Professor Raf Catthoor correctly identified that there are two power paths from the power split device:
He was also correct that the relative torque is fixed, 28% going the electrical path and 72% the mechanical. But both torque paths are taken at the same angular rotation speed from the ICE and the power split is proportional. This has a profound impact on efficiency calculations:
- 28% electrical * electrical_efficiency (55-97%) = electrical power path
- 72% mechanical * 92.7% (measured) = mechanical power path
In normal mode, electrical power from MG1 is routed directly to MG2 where it joins back with the mechanical power:
Counter torque is needed from the generator to get any mechanical torque.
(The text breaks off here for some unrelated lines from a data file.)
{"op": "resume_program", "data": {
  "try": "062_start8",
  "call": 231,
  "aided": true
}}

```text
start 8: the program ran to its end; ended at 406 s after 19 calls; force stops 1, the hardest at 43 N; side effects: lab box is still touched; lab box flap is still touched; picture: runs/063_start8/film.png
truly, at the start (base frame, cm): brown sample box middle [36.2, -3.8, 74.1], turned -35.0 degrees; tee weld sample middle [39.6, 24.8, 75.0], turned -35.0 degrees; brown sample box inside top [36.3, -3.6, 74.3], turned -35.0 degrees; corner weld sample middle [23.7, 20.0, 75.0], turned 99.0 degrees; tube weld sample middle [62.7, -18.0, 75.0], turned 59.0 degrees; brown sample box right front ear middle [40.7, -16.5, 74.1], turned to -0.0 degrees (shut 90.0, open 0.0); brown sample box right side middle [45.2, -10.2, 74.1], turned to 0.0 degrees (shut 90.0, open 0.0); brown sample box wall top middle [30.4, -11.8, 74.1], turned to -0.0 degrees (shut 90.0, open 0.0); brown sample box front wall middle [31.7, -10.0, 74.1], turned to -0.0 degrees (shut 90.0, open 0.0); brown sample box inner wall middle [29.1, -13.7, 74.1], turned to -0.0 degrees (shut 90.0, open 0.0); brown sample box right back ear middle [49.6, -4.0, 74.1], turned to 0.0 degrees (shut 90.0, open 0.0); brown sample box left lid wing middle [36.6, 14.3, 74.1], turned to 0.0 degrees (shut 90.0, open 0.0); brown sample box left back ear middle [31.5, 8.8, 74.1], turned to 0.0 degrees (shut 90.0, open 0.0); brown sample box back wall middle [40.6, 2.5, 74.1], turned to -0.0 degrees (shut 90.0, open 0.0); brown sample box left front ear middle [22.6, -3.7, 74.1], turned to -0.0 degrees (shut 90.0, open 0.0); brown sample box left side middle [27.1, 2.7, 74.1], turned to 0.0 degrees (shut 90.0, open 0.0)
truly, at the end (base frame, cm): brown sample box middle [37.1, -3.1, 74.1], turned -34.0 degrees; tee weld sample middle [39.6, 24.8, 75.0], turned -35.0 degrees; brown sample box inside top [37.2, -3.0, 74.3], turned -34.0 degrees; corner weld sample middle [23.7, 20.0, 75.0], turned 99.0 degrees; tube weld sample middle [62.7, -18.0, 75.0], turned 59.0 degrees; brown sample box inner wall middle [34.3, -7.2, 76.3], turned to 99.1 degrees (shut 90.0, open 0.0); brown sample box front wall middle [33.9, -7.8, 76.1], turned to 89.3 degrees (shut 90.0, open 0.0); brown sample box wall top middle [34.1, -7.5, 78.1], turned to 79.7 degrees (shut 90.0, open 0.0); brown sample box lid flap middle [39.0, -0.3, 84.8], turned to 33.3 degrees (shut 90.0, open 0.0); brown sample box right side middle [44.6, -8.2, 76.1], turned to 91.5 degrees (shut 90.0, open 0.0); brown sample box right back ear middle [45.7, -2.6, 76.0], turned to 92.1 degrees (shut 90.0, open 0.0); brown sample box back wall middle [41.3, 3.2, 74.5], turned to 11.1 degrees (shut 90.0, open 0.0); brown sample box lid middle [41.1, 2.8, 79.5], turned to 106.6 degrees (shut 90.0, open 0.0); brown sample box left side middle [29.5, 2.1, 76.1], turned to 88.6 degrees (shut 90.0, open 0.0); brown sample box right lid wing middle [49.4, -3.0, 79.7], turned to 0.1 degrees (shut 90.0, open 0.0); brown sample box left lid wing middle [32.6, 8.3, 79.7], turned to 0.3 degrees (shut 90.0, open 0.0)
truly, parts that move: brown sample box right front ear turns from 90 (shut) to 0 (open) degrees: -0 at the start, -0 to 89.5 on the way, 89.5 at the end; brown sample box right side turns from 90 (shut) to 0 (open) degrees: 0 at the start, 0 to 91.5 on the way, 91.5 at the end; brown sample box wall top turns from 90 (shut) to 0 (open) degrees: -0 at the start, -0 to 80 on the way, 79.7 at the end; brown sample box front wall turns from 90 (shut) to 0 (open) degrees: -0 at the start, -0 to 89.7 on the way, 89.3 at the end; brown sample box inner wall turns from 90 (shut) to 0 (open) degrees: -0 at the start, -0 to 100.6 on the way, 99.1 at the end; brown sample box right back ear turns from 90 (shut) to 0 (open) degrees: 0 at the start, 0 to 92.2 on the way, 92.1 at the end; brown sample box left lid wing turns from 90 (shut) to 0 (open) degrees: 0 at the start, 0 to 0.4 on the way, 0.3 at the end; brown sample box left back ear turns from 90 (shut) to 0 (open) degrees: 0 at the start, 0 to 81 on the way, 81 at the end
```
This is done by generating power that simply recombines in MG2.
There is another mode often called "heretical" where the roles are reversed. The car is traveling fast enough that MG2 can generate the power needed to drive MG1 to force mechanical path torque:
The electrical path direction is reversed. But conservation of energy leads to an interesting observation:
MG2_power = MG1_power + traction_battery_power
We see this in the data:
It has the effect of overdrive by letting the ICE spin slower.
What I'm trying to suggest is what came out of the Toyota paper:
The whole system needs to be tweaked and tuned. There is no single fix that will provide Prius efficiency.